Monday, Jan. 18, 1954

South to Freedom

In 55 barbed-wire compounds at Panmunjom sit more than 22,000 defiantly anti-Communist Chinese and North Korean prisoners of war whose determination not to go home was the main issue that hung up a Korean truce for a year and a half. If all goes well next week at 12:01 a.m. on Jan. 23, the 22,000 will walk south to freedom. To bring about this event--which will liquidate the blood-stained prisoner problem once and for all--the

U.S. last week had to deal forcefully with three troublemakers: 1) India, 2) South Korea, and 3) Red China.

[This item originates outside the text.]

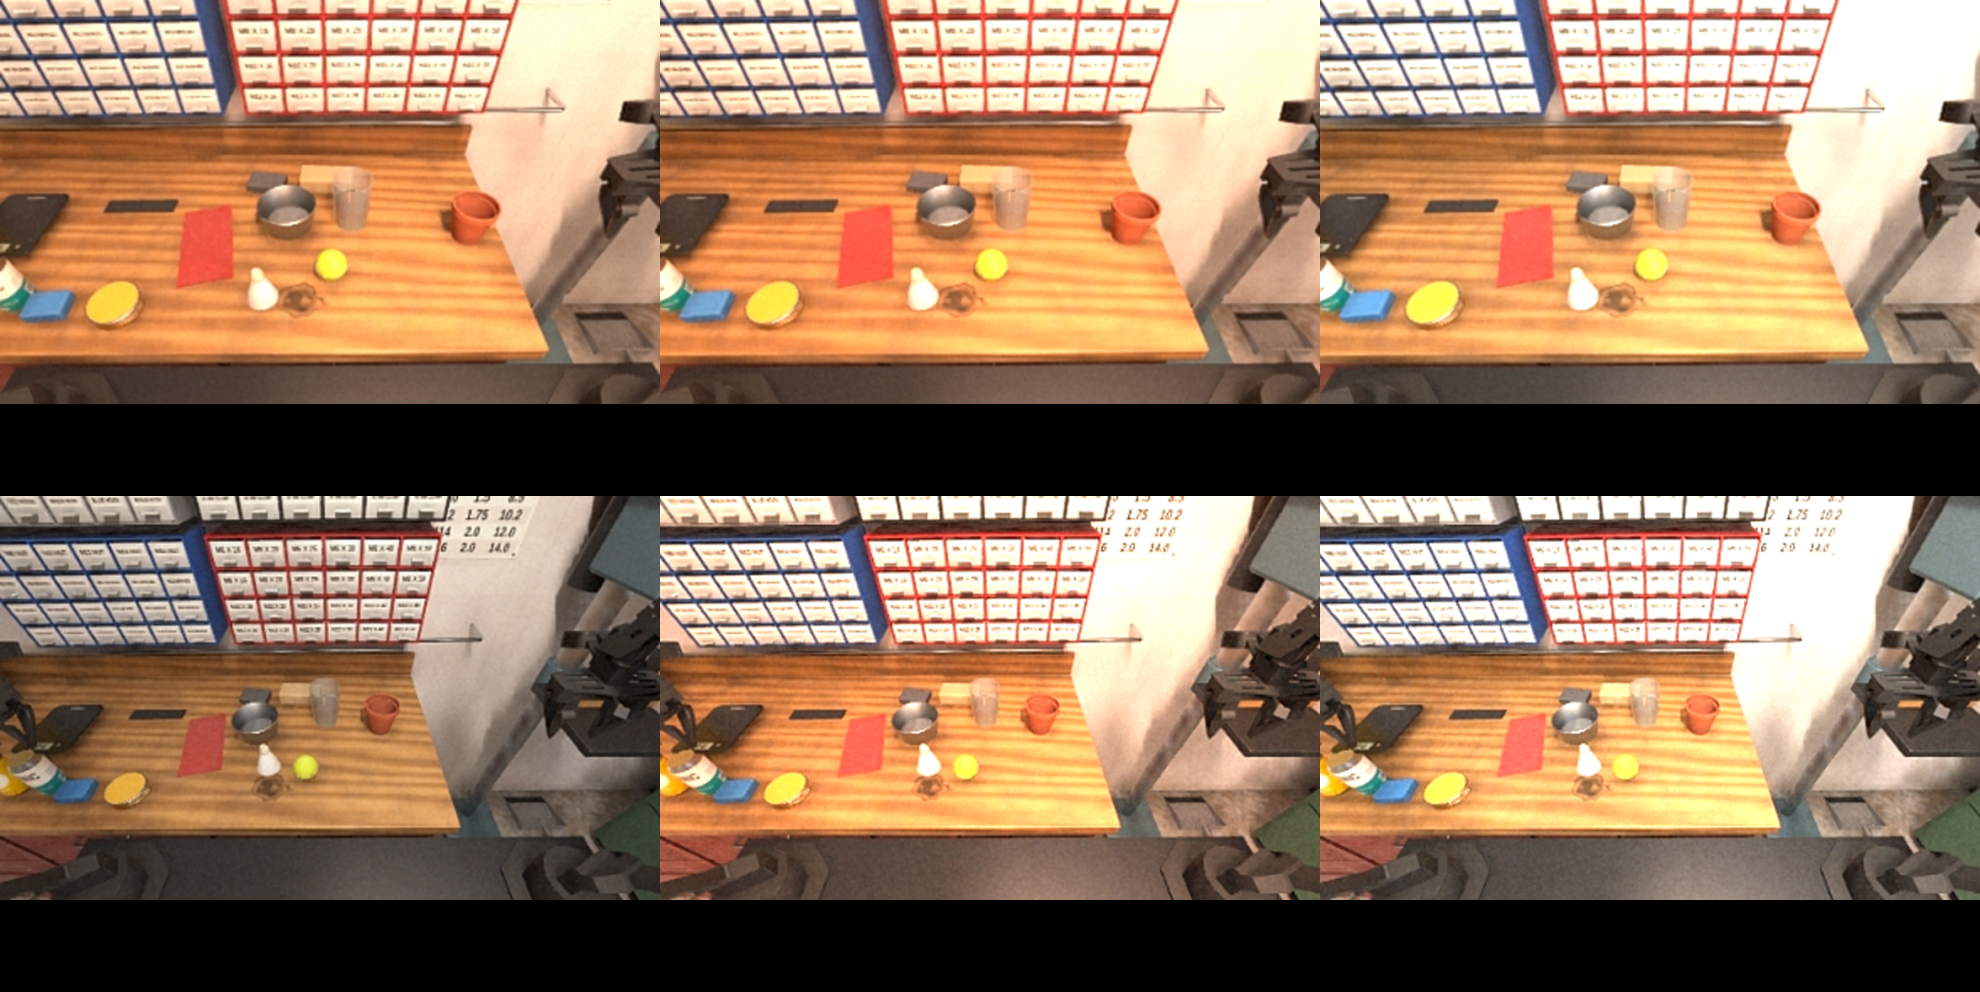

India's Jawaharlal Nehru, who hesitates to do anything that would vex Red China, has already communicated his misgivings about the Jan. 23 release to able Lieut. General K. S. Thimayya, who is responsible for the Indian troops guarding the prisoners. Nehru thinks that the prisoners should be held at least 30 days beyond the release date set in the armistice agreement. But last week U.S. observers on the scene believed that Thimayya had convinced his boss in New Delhi of another proposition: India cannot try to hold the prisoners beyond the deadline without risking a mass breakout and bloodshed, and India would be held responsible for it before the world. The U.S. has told Thimayya flatly that responsibility of the Indian troops for holding P.W.s in custody ceases at 12:01 a.m. Jan. 23. Thimayya, cooperative but cautious, is devising a formula that would seemingly call for a delay in liberating the prisoners while actually allowing them to go free as scheduled.

South Korea's embittered old Syngman Rhee, angry because a last-minute head count by the Indians had sent 135 more prisoners (who presumably had changed their minds) back to the Communists, threatened to attack the Indian guards. The U.N. command told Rhee, in effect, that if this happened the Eighth Army would have to repel the assault.

Red China last week demanded that India hold the prisoners beyond the deadline so that more "explanations" could be undertaken. The Eighth Army's General Maxwell D. Taylor warned that any Communist attempt to interfere with the release would be met with force.

If there is no struggle, on Jan. 23 the prisoners will walk south under the control of the compound leaders. Searchlights, loudspeakers and barbed-wire lanes marked with white tape will guide them. At the edge of the demilitarized zone, the North Koreans will be met by South Korean officials, whisked aboard trains and taken to Kunsan and Pohang, where they may (if they choose) be inducted into the ROK army. The Chinese prisoners will be met by Nationalist officials, trucked to Inchon and loaded on U.S. Navy LSTs bound for Formosa.